There are some absences that typically occur in this sort of work: anger and aguish for the victims of ‘western’ repression, torture and violence yet comparative near-silence over those imprisoned, tortured and murdered – including by public beheading on the web – by people as lying, racist, bigoted and fundamentalist as anyone in the West. This curious moral asymmetry is matched by an asymmetrical account of politics in the West that portrays life pre-9/11 in a fashion verging on the misty-eyed in its assumptions about past respect for secular reason, rights and constitutional order predicated on the rule of law. There is a curious conservatism about the longing for a past that Bush, Blair and company are assumed to have destroyed but which, in reality, never really existed. Campaigns like that by the UK government against the IRA may not have had the body-count of the Iraq or Afghanistan campaigns, but for illiberal politics they could also boast detention without trial, suspension of basic civil liberties, torture, extrajudicial killing, complicity with paramilitary organisations and a management of a climate of fear in justification of constitutional vandalism that this work tends to see as unique to the war on terror.

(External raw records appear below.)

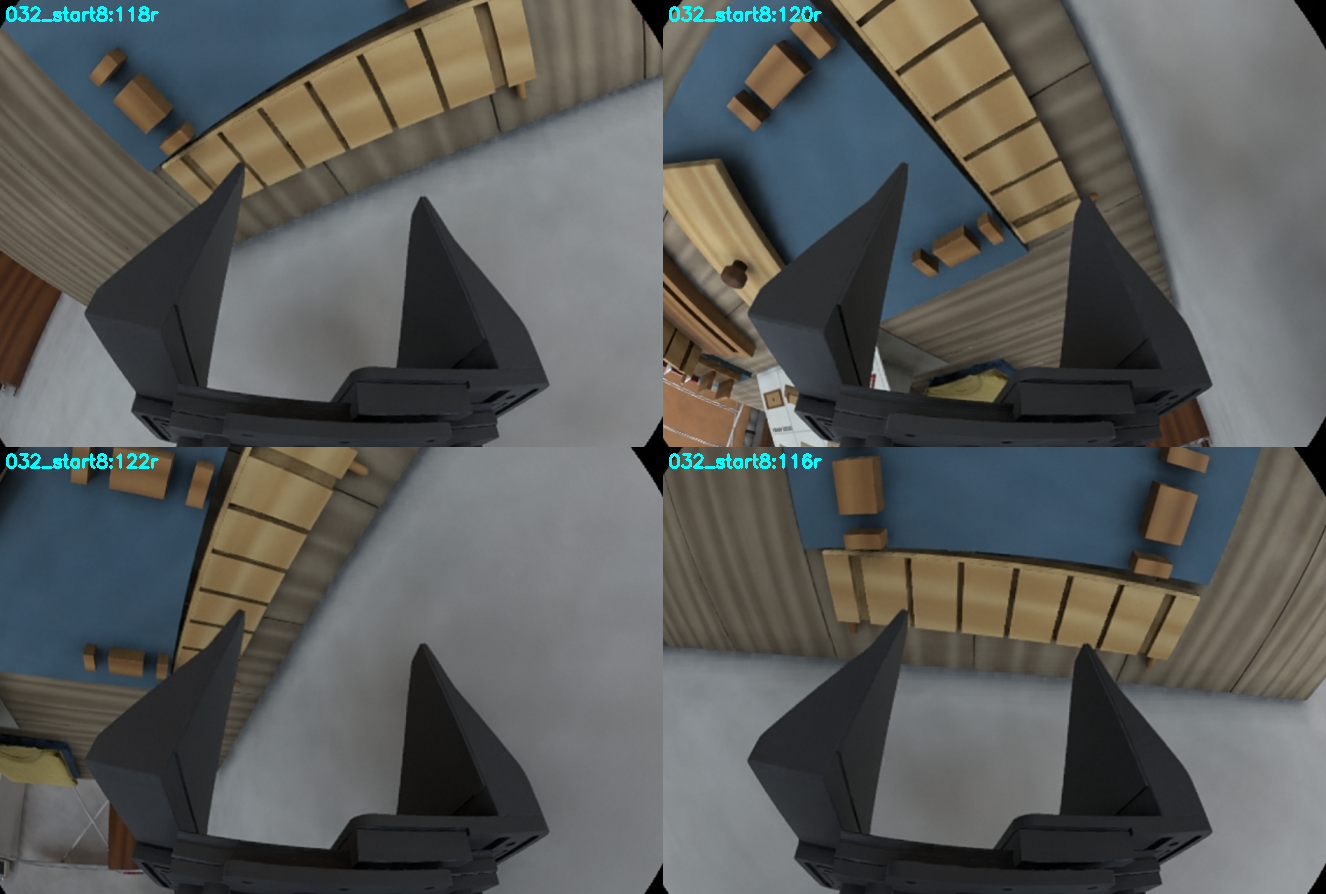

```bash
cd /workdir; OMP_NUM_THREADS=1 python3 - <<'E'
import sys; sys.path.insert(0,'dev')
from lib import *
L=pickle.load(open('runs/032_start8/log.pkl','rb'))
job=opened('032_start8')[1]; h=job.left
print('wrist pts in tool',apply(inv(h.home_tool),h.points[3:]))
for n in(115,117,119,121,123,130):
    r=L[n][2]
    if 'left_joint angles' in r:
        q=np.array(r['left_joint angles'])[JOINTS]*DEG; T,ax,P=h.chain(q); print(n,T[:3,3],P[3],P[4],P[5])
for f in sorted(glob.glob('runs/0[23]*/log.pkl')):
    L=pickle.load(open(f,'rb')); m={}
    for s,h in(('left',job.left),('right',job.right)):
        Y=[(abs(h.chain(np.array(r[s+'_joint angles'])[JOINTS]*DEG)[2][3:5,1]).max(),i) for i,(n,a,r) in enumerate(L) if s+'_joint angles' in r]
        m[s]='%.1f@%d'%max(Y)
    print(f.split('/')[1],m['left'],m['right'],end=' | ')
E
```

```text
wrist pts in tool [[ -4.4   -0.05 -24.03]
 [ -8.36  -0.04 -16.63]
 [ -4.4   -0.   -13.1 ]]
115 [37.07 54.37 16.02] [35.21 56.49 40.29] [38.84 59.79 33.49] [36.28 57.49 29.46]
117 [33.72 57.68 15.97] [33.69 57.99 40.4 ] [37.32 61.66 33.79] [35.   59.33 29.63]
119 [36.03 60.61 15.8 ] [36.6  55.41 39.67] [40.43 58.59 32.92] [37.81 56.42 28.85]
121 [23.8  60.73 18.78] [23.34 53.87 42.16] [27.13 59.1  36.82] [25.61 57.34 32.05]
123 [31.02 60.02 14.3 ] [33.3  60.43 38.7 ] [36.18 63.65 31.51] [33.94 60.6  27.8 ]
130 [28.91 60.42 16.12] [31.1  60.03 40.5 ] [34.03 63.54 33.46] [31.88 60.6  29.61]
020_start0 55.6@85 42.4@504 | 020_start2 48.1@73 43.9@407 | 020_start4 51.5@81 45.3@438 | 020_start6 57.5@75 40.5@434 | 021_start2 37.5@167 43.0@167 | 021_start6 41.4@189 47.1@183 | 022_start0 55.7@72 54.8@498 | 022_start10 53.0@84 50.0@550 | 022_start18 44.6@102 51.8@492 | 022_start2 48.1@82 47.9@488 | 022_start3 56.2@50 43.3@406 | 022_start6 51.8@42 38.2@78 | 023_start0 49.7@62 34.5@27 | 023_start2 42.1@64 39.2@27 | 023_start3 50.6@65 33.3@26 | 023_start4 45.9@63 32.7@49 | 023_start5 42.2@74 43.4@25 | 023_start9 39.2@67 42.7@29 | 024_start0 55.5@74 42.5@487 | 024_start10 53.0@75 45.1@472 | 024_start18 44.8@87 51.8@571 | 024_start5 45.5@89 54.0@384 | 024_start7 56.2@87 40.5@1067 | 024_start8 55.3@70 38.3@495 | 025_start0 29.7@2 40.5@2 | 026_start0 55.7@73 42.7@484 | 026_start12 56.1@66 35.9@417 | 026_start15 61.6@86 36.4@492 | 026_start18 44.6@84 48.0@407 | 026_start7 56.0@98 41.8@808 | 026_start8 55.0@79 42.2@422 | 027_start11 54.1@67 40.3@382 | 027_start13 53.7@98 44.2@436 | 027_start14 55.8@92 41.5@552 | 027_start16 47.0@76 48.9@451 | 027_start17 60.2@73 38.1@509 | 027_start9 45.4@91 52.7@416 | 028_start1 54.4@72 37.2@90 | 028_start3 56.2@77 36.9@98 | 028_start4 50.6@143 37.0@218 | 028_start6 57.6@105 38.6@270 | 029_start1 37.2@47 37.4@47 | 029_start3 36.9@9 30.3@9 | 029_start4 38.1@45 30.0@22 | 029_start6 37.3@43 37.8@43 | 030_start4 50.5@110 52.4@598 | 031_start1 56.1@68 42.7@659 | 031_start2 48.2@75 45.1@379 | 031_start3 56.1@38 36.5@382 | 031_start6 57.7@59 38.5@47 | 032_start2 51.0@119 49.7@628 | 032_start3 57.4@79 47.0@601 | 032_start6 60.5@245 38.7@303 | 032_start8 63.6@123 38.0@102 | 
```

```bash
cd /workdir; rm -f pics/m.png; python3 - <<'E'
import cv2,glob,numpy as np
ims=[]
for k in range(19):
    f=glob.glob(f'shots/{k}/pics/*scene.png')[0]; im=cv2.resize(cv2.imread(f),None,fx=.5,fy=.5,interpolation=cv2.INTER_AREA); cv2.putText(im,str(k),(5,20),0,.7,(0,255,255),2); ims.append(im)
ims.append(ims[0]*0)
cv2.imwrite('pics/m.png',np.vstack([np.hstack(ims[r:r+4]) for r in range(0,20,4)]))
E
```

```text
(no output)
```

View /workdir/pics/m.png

Politics Most Unusual is, therefore, a significant contribution to the substantial literature taking a broadly ‘critical’ perspective on the nature of post-9/11 politics. Its key strength is the engagement with a psychoanalytic approach to understanding the nature and significance of neglected aspects of religion and prejudice in contemporary political life and the ways in which ‘spin’, dissimulation and straightforward lying have ceased to be the mortal sins of politics that they once were. The authors deserve credit for this significant contribution to debate in this field.